Re: From Whittaker Chambers’ Review of Atlas Shrugged - Granite Grok

Re: From Whittaker Chambers’ Review of Atlas Shrugged

In reference to Steve’s post.

There is an excellent account of this internecine feud within the ranks in George Nash’s book The Conservative Intellectual Movement since 1945.  Some conservatives supported Rand, others however, were in Whittaker’s camp, including some of the biggies.  One being Russell Kirk (Burkean champion) of whom Nash said, “While Kirk supported free enterprise and agreed with Rand’s criticism of collectivism, the amassing of wealth was simply not ‘the whole aim of existence’”  A reference to Burke’s “flies of a summer” line.

Another detractor was classical scholar Garry Wills.  His view on Rand he wrote:

“When… John Galt [the hero of Atlas Shrugged] repudiates all obligations to other men, he denies history, that link with one’s ancestors and with all human experience which is the first principle of conservatism.  Galt asserts the immediate perfectibility of man (an achieved perfection in his own case), he is working from the first principle of historical Liberalism. … Ayn Rand’s superman comes from the same source as the Liberal’s perfect society.  Her muscular and Malthusian heroes … are all expressions of Liberalism—the attempt to attain beatitude with a politico-economic program.

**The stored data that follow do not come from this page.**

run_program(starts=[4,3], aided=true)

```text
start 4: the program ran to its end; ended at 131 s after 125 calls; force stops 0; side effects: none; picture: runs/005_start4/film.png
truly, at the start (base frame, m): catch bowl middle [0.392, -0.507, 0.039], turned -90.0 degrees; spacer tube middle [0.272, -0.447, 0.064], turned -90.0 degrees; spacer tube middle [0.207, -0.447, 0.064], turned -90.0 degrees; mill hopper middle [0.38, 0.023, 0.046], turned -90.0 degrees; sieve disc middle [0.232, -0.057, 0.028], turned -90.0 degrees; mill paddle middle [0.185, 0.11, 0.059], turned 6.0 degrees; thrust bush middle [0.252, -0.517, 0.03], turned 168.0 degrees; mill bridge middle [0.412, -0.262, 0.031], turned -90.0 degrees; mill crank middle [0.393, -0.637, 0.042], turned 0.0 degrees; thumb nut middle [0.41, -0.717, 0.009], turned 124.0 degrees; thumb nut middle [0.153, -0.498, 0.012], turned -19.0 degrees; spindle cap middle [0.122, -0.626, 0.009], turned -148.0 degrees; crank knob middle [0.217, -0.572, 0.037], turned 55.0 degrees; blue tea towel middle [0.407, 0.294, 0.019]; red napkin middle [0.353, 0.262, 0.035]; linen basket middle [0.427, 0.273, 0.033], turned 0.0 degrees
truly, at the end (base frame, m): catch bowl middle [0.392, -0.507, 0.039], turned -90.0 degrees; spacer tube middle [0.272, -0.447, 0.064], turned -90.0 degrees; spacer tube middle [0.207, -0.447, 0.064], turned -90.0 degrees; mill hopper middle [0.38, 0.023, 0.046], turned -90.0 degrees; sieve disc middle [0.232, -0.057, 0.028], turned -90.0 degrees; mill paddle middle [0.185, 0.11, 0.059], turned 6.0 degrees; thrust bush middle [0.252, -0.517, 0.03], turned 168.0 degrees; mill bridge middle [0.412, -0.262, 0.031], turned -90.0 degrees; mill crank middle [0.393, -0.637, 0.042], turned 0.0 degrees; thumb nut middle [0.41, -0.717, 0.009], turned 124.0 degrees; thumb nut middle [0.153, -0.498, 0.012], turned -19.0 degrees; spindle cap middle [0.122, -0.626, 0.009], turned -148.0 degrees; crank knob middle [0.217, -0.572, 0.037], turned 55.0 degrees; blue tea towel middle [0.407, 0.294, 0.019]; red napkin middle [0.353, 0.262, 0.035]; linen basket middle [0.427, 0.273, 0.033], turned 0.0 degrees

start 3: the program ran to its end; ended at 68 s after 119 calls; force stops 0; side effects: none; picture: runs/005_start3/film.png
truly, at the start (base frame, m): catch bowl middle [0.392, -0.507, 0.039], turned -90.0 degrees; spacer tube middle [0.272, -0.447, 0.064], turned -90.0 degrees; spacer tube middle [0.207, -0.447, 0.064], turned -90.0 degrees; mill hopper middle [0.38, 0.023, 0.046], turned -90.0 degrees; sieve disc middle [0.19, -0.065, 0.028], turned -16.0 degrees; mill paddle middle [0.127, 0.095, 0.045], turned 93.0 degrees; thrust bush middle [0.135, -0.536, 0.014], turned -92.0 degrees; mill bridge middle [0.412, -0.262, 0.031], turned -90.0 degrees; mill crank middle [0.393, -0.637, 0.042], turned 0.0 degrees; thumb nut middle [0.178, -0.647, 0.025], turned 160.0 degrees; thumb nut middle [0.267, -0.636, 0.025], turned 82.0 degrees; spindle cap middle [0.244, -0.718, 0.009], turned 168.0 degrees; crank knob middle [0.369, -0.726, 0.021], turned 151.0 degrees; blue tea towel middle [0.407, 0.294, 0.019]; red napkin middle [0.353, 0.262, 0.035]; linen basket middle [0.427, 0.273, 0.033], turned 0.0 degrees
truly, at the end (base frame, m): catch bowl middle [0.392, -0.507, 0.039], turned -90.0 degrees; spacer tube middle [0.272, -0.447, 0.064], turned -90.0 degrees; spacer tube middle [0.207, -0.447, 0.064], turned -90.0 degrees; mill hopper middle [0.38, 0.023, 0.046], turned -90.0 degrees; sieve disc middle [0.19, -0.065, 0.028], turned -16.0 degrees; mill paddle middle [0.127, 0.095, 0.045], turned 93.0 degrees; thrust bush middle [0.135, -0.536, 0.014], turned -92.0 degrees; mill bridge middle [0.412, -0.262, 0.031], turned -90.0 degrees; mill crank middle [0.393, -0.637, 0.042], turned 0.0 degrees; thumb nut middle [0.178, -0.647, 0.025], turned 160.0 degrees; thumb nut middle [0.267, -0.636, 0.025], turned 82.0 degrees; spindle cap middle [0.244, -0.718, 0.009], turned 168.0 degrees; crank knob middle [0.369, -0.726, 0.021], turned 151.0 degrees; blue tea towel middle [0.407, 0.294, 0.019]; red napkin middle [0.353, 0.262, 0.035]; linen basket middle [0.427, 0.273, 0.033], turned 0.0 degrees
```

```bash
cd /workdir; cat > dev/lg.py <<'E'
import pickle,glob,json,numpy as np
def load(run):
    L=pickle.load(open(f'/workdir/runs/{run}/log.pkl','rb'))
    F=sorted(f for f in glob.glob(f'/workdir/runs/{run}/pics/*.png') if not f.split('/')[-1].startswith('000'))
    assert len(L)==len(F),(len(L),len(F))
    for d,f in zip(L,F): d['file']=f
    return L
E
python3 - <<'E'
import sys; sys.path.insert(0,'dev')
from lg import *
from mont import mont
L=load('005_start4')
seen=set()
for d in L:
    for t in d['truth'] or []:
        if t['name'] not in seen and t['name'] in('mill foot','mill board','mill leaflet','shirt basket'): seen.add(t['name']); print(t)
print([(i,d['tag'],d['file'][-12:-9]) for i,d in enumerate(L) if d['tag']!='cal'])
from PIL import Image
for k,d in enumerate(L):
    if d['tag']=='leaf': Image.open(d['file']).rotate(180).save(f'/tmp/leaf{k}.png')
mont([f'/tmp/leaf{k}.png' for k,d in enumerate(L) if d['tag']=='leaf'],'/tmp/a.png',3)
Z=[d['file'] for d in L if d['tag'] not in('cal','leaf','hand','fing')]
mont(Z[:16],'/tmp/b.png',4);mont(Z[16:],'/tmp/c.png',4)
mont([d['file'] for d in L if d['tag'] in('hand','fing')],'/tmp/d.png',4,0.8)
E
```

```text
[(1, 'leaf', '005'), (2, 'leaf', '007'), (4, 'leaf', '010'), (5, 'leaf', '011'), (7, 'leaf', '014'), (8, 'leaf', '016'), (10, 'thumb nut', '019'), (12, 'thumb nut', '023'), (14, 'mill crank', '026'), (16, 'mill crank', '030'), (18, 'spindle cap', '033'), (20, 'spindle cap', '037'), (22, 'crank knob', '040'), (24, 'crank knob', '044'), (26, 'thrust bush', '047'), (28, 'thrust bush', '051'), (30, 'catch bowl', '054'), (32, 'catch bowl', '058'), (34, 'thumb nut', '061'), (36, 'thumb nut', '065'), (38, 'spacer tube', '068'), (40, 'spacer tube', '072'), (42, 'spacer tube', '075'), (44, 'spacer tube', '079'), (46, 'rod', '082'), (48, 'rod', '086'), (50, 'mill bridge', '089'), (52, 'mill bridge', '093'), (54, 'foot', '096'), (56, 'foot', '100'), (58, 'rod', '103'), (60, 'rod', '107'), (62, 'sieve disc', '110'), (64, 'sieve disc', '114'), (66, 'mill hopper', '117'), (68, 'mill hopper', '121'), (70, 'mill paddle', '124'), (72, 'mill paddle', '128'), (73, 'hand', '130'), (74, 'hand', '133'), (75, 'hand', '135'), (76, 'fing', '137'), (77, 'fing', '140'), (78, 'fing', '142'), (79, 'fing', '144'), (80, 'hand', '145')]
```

Tough stuff indeed.  Nash summed up Will’s view of her with “It was the worst of errors to allow the doctrinaire, laissez-faire, utopian Objectivist to reside within the conservative fold.”

Even, at that time, the eventual founder of Fusionism, Frank Meyer, rebuked her, “Ayn Rand was guilty of “calculated cruelties” and the presentation of an arid subhuman image of man.”  And this is from the guy who, only less than 10 years later had changed his larger view of libertarianism and came up with Fusionism.  The philosophy of fusing conservative and libertarian thought, harnessing both intellectual sides and focusing them at the common enemy: The Statists.

The primary vehicle undergirded by and promoting Fusionism, fighting the fight back then in the 1960’s, is still alive today: The National Review.  Given all that, some today think the conservatives of the late 50’s were too harsh on Rand.  Regardless, she was bitter about it and never forgave them, and they didn’t ask her to.